Methods: Data were collected using a semi-structured interview guide. Thematic analysis revealed four major themes: pastors’ experiences regarding HIV and/or AIDS, pastors’ knowledge of HIV and/or AIDS, pastors’ attitudes towards HIV and/or AIDS and pastors’ practices concerning HIV and/or AIDS.
Results: The findings highlighted challenges in pastoral care because of a lack of knowledge and training, alongside negative attitudes and practices towards people living with HIV. A model was developed to combat HIV and/or AIDS, improve pastoral care and counselling, enhance the quality of life for people living with HIV and reduce new HIV infections among church members. The model’s development was guided by the Context, Input, Process and Output (CIPO) theory system.
Conclusion: The research findings underscore the importance of integrating people living with HIV in HIV and/or AIDS prevention efforts within church settings and enhancing pastoral care and counselling.
Contribution: These findings may be applicable to similar settings in sub-Saharan Africa and other developing regions.
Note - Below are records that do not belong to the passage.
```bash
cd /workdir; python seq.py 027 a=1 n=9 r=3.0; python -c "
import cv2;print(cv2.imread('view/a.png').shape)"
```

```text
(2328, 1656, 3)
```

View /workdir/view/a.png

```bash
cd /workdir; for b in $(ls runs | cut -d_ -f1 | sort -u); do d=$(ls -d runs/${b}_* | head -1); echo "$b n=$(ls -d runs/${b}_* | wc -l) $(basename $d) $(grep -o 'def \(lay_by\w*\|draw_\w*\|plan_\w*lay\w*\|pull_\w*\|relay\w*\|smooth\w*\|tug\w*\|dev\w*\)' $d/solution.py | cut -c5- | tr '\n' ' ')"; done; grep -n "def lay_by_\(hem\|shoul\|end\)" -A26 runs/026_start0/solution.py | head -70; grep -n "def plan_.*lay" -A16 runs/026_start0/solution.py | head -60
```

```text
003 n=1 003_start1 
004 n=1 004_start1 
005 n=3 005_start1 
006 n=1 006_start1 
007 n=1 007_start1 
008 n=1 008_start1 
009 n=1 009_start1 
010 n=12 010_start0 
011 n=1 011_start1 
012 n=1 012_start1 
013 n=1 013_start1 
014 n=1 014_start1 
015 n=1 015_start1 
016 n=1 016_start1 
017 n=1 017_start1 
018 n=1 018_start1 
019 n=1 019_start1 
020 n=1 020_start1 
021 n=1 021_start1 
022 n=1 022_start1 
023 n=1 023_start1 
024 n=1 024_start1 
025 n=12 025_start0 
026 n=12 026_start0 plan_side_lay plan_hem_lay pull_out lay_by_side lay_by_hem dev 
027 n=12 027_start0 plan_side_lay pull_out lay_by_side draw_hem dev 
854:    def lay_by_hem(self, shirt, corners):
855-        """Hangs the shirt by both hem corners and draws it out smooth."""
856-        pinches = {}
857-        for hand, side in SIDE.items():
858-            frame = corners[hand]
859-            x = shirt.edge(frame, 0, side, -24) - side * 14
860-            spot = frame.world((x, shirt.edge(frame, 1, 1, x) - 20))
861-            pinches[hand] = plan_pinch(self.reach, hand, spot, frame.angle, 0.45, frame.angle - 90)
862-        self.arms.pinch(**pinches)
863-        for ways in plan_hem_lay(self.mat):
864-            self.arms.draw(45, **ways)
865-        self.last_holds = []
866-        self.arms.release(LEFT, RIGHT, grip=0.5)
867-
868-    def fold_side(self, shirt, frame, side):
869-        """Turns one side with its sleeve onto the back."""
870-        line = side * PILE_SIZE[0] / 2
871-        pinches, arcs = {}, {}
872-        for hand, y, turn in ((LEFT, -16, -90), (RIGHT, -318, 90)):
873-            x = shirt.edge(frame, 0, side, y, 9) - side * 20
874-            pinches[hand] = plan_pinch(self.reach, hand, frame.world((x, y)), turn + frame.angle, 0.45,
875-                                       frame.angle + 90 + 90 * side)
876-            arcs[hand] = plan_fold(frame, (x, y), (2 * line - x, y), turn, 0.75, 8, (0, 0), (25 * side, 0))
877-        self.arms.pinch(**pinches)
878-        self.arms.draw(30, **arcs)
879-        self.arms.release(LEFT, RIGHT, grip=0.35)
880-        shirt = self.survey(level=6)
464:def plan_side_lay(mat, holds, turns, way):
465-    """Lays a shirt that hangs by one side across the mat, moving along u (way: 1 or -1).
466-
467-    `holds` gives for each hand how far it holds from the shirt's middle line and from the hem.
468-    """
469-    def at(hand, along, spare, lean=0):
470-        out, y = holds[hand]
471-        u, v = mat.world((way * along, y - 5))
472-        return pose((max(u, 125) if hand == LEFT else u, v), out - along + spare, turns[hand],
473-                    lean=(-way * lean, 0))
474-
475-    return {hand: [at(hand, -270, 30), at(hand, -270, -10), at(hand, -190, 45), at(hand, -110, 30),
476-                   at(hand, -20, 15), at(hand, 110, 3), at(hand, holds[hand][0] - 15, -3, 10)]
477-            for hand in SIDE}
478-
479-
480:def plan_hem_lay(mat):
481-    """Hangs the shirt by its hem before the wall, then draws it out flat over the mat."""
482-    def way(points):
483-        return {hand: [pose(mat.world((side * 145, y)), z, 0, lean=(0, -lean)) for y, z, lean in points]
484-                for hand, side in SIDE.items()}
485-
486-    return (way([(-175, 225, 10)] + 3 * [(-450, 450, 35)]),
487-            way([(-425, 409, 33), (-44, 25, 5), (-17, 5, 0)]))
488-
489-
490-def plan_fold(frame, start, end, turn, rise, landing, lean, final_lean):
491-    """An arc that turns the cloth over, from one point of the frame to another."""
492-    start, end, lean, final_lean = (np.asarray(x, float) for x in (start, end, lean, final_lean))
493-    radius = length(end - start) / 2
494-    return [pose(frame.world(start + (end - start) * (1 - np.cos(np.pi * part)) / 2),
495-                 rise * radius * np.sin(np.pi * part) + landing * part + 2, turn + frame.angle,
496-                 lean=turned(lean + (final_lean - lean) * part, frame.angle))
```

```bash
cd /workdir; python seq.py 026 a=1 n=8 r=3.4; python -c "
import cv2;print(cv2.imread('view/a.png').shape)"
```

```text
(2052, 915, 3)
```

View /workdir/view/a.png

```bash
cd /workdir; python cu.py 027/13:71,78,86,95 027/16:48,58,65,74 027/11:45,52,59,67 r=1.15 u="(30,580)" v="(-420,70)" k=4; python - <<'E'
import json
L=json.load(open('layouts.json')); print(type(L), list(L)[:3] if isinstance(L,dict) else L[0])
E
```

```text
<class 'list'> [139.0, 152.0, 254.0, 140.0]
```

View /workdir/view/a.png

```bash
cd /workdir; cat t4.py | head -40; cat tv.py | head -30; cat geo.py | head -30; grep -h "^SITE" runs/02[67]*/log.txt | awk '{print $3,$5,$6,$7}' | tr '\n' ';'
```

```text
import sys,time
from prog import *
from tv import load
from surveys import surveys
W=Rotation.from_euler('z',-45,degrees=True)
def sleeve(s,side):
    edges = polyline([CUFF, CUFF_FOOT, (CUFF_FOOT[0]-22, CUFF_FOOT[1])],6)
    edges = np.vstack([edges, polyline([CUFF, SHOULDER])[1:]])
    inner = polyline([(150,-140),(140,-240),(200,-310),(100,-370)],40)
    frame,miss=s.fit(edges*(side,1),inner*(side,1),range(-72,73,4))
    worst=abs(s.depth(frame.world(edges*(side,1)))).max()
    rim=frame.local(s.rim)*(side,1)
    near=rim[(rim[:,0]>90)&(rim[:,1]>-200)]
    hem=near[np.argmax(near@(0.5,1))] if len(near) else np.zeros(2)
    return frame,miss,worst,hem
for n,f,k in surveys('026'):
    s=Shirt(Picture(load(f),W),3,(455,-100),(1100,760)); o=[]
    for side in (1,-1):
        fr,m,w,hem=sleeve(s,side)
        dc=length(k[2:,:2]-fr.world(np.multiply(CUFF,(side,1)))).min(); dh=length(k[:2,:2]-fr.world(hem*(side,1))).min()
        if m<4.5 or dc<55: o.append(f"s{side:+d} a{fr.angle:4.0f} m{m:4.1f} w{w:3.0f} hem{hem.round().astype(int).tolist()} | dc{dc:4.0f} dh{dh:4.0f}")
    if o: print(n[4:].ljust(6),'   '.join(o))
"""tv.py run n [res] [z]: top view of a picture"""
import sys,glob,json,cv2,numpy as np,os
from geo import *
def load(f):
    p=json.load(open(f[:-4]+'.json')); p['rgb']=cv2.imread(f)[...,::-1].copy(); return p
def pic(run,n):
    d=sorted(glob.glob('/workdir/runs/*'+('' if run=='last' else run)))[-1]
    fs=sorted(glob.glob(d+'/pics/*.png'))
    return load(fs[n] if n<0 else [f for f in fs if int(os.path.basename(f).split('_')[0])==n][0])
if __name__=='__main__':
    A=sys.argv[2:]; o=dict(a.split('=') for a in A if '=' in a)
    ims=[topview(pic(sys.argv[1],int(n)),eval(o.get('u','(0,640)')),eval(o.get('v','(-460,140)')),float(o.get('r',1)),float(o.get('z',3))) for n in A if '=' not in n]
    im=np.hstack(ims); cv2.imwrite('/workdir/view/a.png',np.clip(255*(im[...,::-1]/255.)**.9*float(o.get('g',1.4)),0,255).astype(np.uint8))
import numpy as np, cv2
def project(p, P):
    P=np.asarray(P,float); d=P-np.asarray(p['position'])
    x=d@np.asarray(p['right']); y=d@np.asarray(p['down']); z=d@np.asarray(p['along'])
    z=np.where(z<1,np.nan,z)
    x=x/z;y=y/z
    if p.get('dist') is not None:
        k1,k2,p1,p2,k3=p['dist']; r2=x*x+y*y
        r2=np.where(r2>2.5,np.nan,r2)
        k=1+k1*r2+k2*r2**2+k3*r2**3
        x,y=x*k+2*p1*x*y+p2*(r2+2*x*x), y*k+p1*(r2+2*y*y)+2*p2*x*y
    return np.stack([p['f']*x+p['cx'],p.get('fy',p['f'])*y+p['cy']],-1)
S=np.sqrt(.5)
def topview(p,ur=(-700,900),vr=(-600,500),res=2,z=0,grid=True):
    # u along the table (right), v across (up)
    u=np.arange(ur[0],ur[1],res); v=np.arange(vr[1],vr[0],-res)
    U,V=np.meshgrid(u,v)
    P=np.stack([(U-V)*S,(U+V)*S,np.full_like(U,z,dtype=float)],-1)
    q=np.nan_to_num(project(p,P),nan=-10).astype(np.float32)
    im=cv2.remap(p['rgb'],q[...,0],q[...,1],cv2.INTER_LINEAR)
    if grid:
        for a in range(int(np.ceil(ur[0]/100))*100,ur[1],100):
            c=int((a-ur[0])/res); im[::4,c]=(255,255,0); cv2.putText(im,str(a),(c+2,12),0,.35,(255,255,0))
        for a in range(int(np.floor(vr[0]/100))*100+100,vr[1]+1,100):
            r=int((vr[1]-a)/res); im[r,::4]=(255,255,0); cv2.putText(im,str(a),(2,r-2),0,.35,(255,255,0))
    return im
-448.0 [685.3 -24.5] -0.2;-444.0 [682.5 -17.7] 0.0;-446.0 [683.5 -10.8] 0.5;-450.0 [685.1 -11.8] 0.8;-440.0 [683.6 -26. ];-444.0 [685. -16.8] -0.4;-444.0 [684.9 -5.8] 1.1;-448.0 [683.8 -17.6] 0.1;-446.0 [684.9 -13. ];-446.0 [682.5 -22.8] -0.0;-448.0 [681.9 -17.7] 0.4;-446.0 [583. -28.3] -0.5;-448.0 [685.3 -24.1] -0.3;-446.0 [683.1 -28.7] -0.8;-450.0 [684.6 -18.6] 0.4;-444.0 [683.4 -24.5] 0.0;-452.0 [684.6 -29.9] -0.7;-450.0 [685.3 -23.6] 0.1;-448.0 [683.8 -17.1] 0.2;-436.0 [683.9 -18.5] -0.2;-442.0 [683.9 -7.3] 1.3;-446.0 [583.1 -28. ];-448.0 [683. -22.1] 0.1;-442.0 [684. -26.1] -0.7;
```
Keywords: AIDS; Christians; combat; congregants; HIV; model; Pastor.
Introduction
Despite national efforts to meet the United Nations Programme on HIV/AIDS (UNAIDS) 90–90–90 goals,1,2 South Africa continues to experience high human immunodeficiency virus (HIV) prevalence and gaps in treatment and suppression rates.3 Churches, while offering support, have also presented obstacles to prevention efforts because of doctrinal limitations and persistent stigma.4
Churches have played a vital role in providing care and support but have also posed challenges to HIV prevention because of opposition to condom use.5 Religious beliefs significantly influence individual health choices, yet strict anti-condom stances hinder prevention efforts.6,7 Stigma within religious communities further complicates engagement in HIV-related initiatives.8 This study, therefore, aimed to develop a model to enhance pastoral support and care for people living with HIV in Thulamela churches, ultimately contributing to the fight against HIV and/or acquired immunodeficiency syndrome (AIDS).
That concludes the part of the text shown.